Bitten by the Bug

I have been struggling manfully (ie complainingly) with a cold since the weekend which I put down to Miss P’s visit, bringing with her all those ‘student flu’ germs, and yes, I know that flu is a virus

Anyway, I finally succumbed this morning. I woke at the usual time with a banging headache, a rasping throat, a tongue like sandpaper and barely able to speak. I groaned, rolled over and didn’t surface until noon.

I stumbled around and bravely stirred my own Lemsips — blackcurrant with a dash of sugar, shaken, not stirred — in the hope of finding sympathy, but there was none. So I coughed and coughed, read the paper and recorded some BBC7 programmes while I wheezed.

I cheered up when I saw that there were three consecutive UEFA cup matches to watch on the telly, albeit on the snowstorm-ridden Channel 5.

All in all, an uninteresting day of sickness and hardly what they were expecting as my contribution to History Matters One Day in Time, even if I was two snot-spluttering days too late.
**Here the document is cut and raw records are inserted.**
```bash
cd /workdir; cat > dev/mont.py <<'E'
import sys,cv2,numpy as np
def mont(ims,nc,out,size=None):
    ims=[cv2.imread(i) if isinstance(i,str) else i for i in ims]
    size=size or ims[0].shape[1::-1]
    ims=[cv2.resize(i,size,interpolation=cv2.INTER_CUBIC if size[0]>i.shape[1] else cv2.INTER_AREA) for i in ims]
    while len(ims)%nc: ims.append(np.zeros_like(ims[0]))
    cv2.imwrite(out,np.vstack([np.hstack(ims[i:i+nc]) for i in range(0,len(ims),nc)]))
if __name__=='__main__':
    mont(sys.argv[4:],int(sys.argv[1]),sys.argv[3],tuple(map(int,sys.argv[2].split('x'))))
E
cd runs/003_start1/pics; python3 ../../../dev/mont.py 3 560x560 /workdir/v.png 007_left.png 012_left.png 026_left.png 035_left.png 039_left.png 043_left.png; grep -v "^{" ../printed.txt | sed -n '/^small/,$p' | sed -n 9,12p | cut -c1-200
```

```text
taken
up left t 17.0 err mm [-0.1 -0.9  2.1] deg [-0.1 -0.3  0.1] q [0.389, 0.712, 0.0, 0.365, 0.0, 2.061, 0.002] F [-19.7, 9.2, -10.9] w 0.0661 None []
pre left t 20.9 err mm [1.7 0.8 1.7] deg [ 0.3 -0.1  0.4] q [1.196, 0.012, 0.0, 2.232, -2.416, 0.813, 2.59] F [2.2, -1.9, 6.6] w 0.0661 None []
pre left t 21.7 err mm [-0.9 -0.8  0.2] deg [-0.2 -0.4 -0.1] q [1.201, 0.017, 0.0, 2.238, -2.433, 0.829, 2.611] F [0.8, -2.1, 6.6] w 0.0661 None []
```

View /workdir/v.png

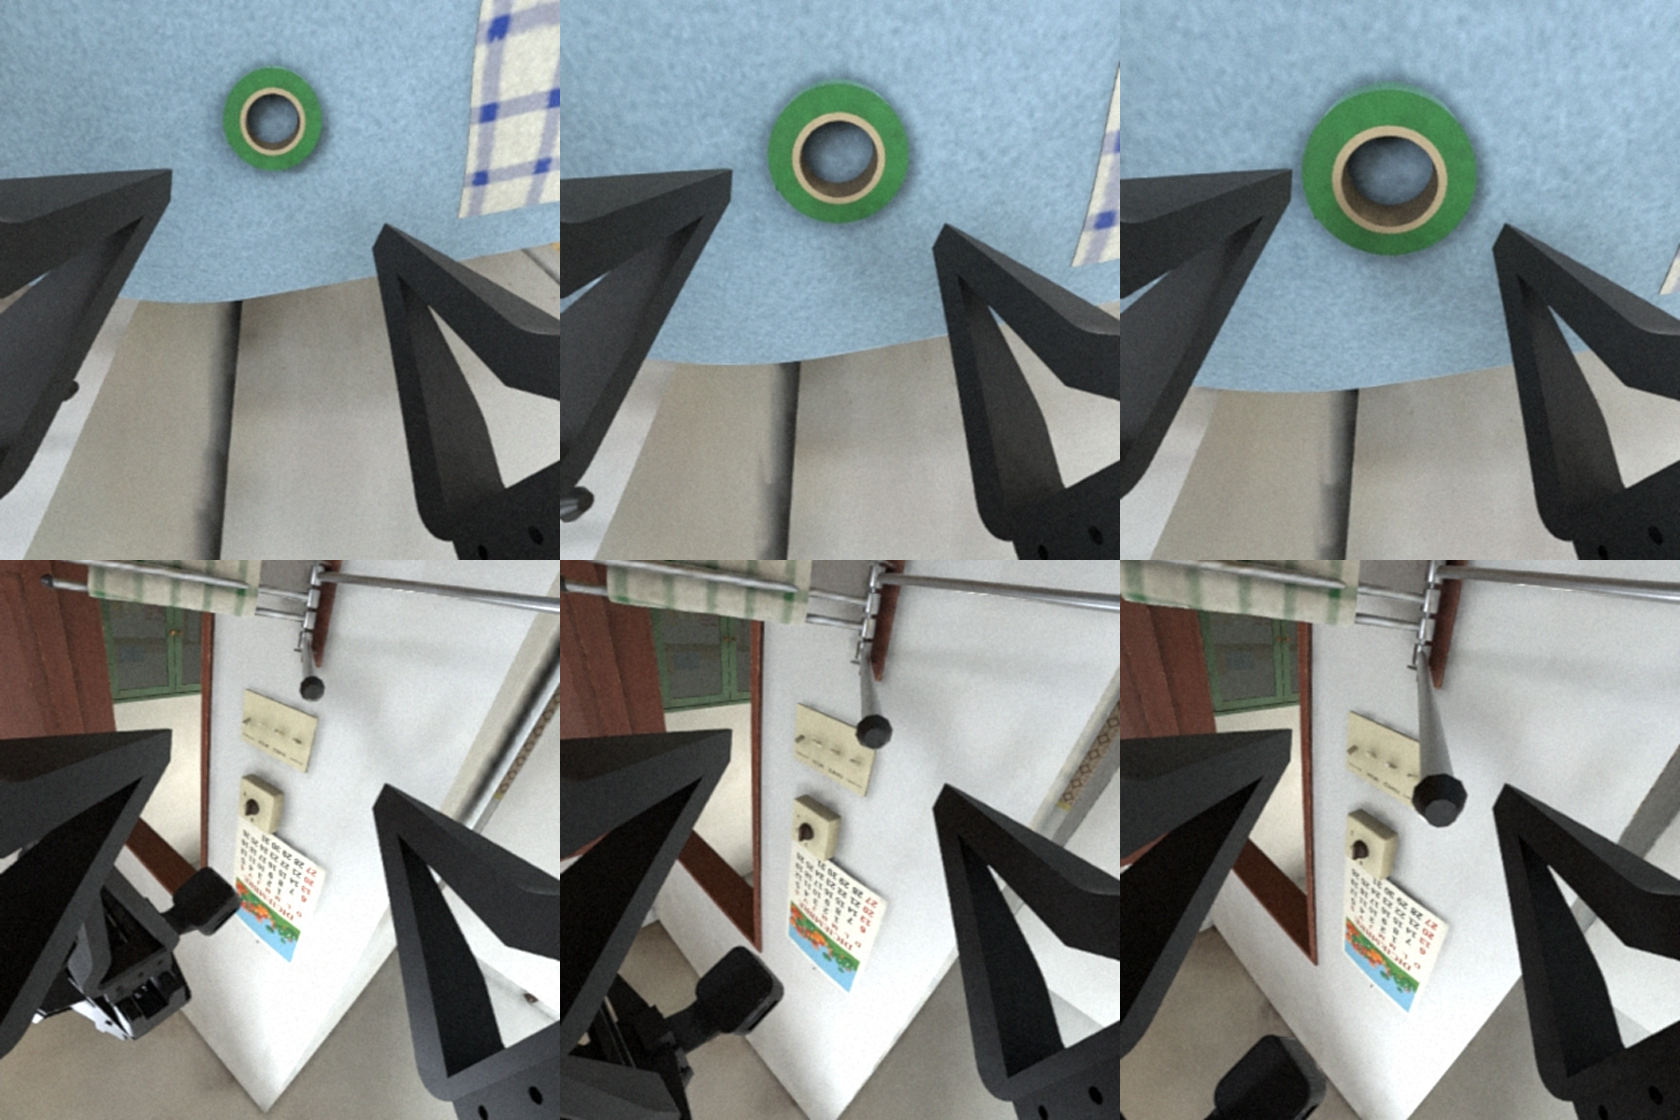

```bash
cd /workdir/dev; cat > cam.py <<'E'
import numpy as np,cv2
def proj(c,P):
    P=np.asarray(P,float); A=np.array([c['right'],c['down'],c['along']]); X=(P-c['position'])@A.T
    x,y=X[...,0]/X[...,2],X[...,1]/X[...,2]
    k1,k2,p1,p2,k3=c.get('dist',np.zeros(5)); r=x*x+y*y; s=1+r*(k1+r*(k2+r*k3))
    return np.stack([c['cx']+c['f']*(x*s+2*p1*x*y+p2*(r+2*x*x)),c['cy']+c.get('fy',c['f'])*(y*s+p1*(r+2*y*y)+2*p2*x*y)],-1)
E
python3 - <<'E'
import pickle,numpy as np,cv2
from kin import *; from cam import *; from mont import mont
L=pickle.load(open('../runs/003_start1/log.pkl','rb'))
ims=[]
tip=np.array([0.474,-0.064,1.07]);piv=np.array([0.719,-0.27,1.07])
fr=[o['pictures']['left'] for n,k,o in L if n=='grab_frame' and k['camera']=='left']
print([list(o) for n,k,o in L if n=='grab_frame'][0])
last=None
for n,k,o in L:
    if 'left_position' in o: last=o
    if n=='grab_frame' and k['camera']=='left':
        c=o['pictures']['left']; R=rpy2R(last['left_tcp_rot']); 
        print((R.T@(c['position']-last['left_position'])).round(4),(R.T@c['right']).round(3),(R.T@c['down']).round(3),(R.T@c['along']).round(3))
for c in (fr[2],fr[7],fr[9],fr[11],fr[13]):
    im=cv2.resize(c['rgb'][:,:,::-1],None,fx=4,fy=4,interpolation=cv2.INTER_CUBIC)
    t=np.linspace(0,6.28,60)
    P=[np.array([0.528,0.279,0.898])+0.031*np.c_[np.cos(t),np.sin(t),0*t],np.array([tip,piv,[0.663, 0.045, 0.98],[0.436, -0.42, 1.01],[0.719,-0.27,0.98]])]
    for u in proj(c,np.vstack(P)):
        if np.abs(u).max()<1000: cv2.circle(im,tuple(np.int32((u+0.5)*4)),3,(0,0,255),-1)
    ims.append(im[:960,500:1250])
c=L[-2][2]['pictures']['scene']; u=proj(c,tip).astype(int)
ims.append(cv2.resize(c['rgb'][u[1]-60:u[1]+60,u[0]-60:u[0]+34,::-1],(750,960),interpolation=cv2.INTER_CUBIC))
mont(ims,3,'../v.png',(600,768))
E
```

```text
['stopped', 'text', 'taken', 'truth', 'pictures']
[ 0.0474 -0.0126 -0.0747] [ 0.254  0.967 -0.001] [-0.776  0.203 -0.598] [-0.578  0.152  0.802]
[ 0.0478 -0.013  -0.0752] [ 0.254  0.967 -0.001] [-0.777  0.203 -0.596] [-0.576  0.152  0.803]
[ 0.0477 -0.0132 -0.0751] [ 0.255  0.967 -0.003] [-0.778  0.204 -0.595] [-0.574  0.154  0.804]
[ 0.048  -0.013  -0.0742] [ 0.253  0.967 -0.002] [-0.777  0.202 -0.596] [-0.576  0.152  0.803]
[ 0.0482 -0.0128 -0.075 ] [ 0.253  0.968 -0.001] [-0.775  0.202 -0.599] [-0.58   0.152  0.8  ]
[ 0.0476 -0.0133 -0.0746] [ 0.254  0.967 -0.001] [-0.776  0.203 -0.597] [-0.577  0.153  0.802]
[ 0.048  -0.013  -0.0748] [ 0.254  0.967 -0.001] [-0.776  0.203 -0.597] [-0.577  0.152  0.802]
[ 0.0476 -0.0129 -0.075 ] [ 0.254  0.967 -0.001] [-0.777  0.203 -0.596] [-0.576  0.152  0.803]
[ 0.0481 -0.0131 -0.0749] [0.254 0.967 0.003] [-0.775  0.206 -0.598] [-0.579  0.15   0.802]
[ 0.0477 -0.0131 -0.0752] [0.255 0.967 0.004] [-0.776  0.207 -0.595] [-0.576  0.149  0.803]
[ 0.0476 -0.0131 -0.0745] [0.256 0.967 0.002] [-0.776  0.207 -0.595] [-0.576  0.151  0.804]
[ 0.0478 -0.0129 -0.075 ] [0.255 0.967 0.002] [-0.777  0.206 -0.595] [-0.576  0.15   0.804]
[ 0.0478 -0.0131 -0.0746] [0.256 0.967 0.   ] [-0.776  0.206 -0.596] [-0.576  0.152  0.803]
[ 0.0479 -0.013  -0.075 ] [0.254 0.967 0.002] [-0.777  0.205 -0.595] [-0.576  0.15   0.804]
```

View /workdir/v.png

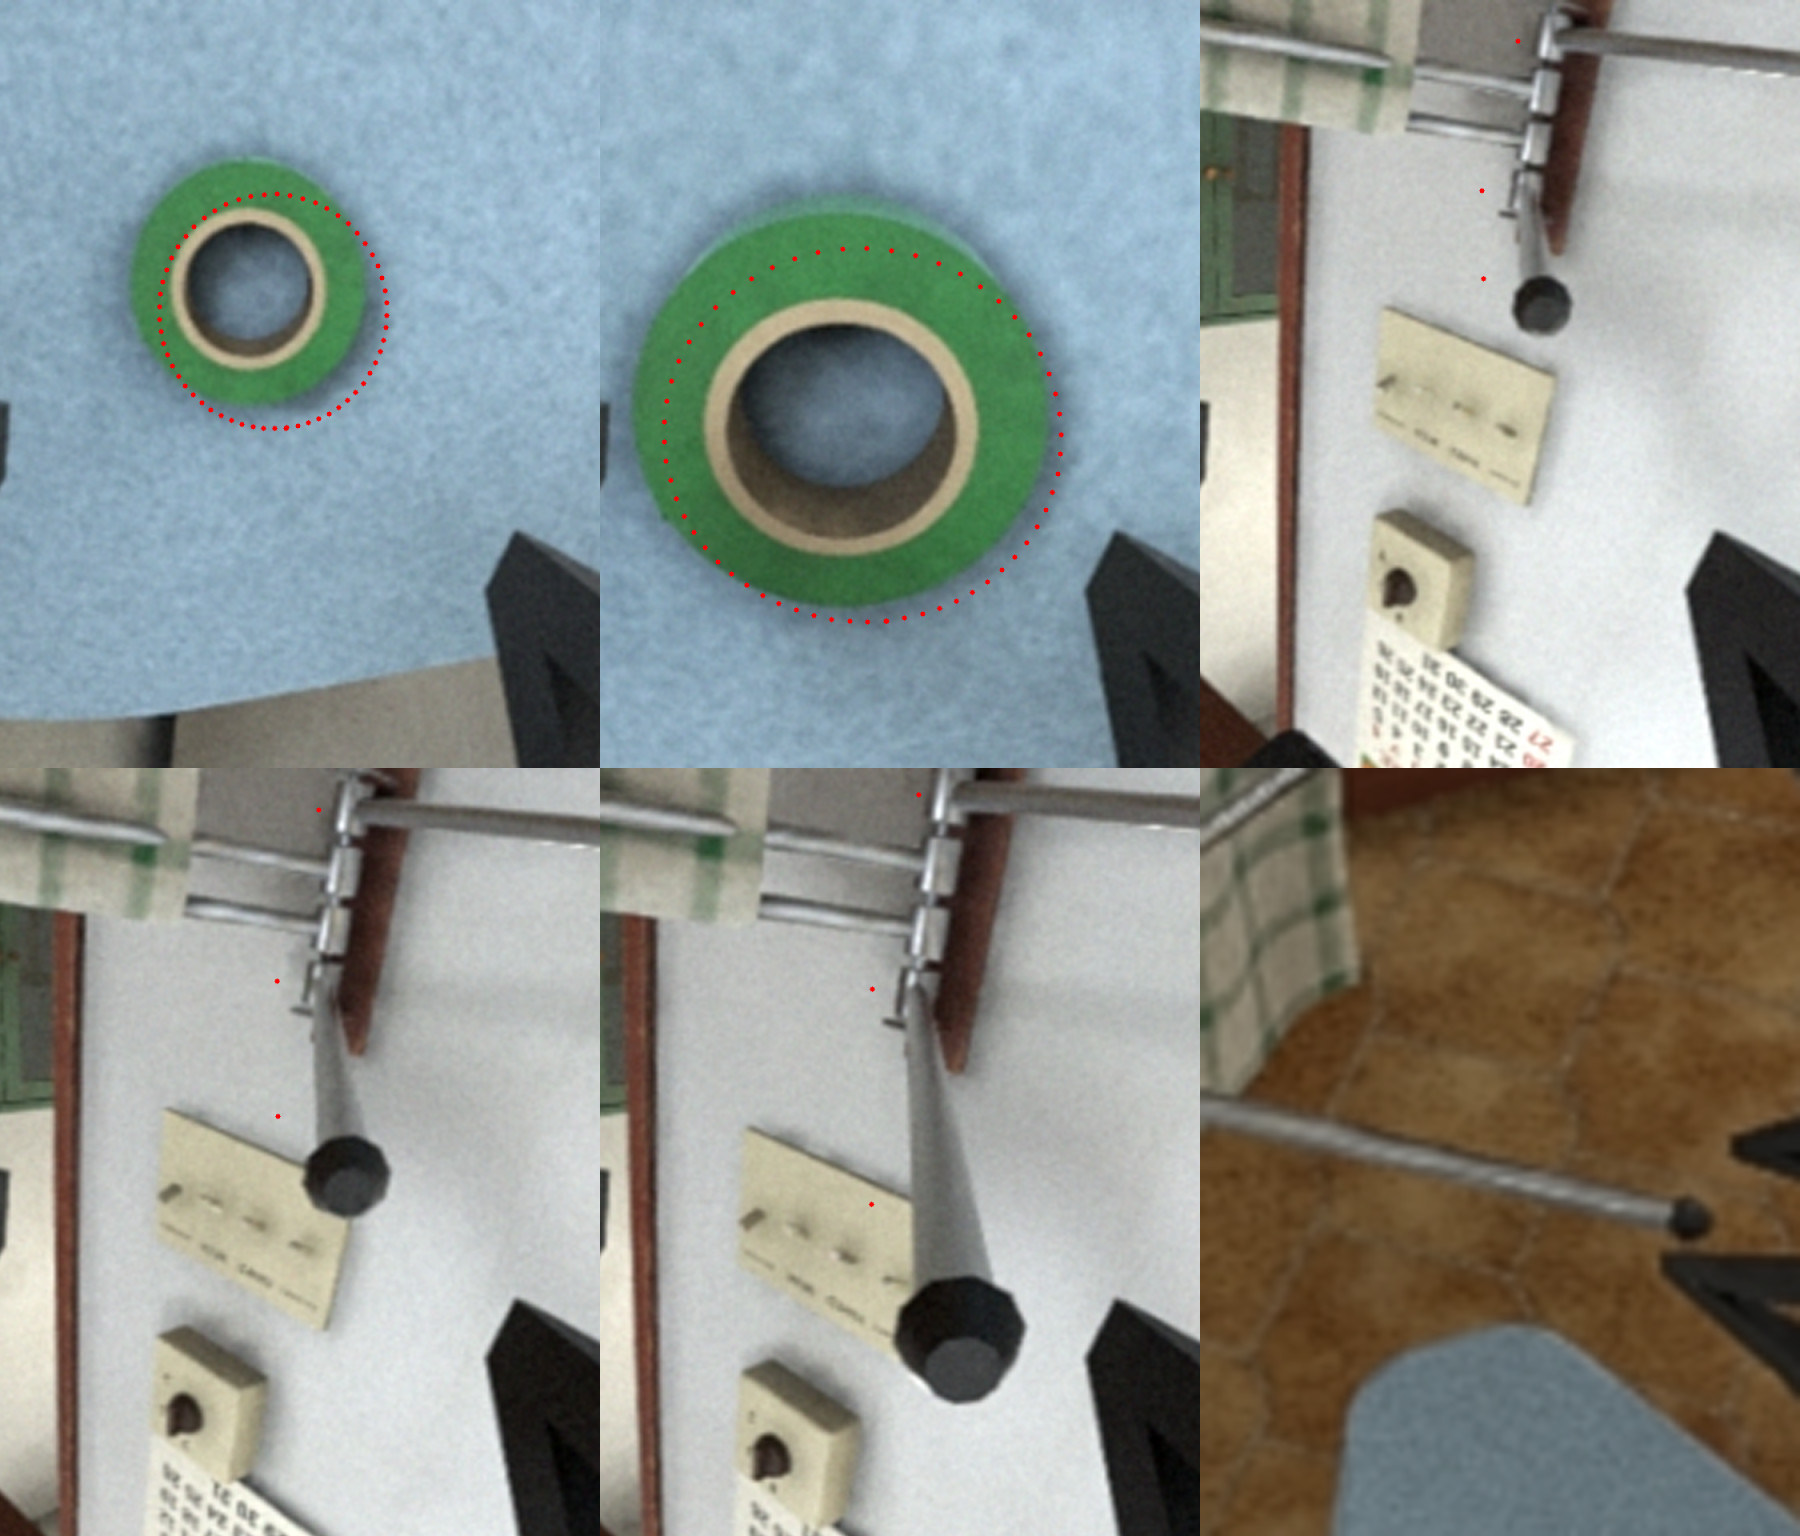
Nobody’s prefect. If you find any spelling mistakes or other errors in this post, please let me know by highlighting the text and pressing Ctrl+Enter.

4 comments… Add yours
  • Yorkshire Pudding 19th October 2006

    Sheffield is very much a virus-free city. “Methinks” it could be the dreaded lurgi! Why is yer Channel 5 snowstormed? Have you got a decent aerial? If not – GET ONE!

  • Anonymous 20th October 2006

    Poor you, having to mix your own Lemsips!!! Can life get any unfairer??? Hope you are better soon.

  • krip 21st October 2006

    Bin the Lemsip Polly. What you need is a hot toddy (water, scotch, honey and a dash of lemon juice). It may not cure you, but after one or five you are past caring.
    Invest in a digital freeview box. That is if you can pick up digital reception in your area. Your snowstorms will disappear forever

  • Shooting Parrots 25th October 2006

    Polly whezes and crawls back upon the perch from which he has fallen to opine..

    YP: Sadly Sheffield is not the germ-free city its denizens would believe it to be, as witness a continuingly poorly Miss P.

    As for the snowy C5, we have cable and aerials aplenty, but not for my telly in the dining room which makes do with an internal.

    Setting up an external would entail another wire down the side of the house, drilling a hole through an outside wall, pulling up the carpet and floorboards to run the lead across the room, and frankly the programming just isn’t worth it.

    Jenny: Glad to see that my selfless Lemsip stirring has not gone unnoticed!

    Krip: I can always tell when I’m really ill when the remedy doesn’t involve whisky, rum or blackcurrant!